A lifelong outdoorsman, Barker hiked and fished at his Mount Lassen cabin into his 90s.
Before his B-12 breakthrough, Barker was part of a team in 1944 that discovered how living cells synthesize sucrose. The success of that research was based in no small part on Barker's pioneering use of radioactive carbon-14 tracers to illuminate the biochemical reactions taking place in the cell.
In 1959, Barker was studying common soil bacterium found in the mud from nearby San Francisco Bay. He and his colleagues were examining the bacteria's anaerobic fermentation of amino acids. Once they found that the reaction was dependent on vitamin B-12, the researchers isolated and partially characterized the vitamin in its coenzyme form. Barker's continued studies of the coenzyme eventually helped physicians understand and treat diseases related to B-12 deficiencies, such as pernicious anemia.

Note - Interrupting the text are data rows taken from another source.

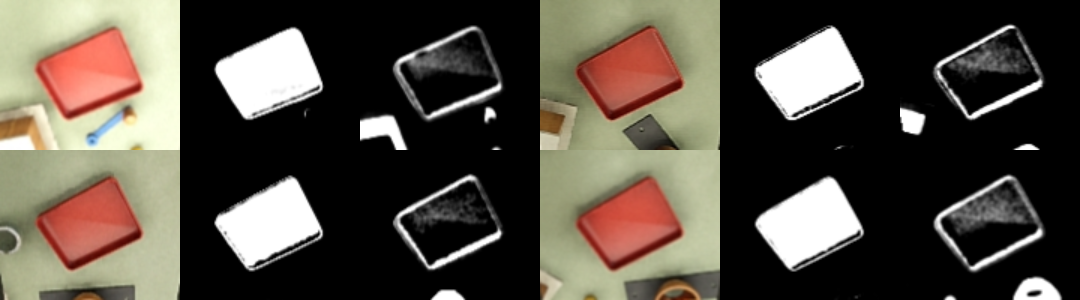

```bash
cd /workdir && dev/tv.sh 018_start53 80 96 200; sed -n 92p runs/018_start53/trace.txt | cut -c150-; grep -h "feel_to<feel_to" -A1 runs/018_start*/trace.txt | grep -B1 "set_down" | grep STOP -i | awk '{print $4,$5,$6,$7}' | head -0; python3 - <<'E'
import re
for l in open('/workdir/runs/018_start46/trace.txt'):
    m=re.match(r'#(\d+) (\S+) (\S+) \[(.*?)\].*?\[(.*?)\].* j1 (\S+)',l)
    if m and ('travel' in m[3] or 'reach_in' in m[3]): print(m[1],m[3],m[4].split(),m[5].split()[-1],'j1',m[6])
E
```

Born in Oakland in 1907 and educated at Stanford University, Barker joined the UC Berkeley faculty in 1936 to teach soil microbiology. During his tenure at the university, he chaired the Department of Plant Nutrition, the Department of Plant Biochemistry, and from 1962-1964, the newly-formed Department of Biochemistry in the College of Letters and Science. A building on campus was named in his honor in 1988. A professor emeritus of biochemistry and recipient of the prestigious National Medal of Science, Barker died in 2001 after a brief illness at the age of 93.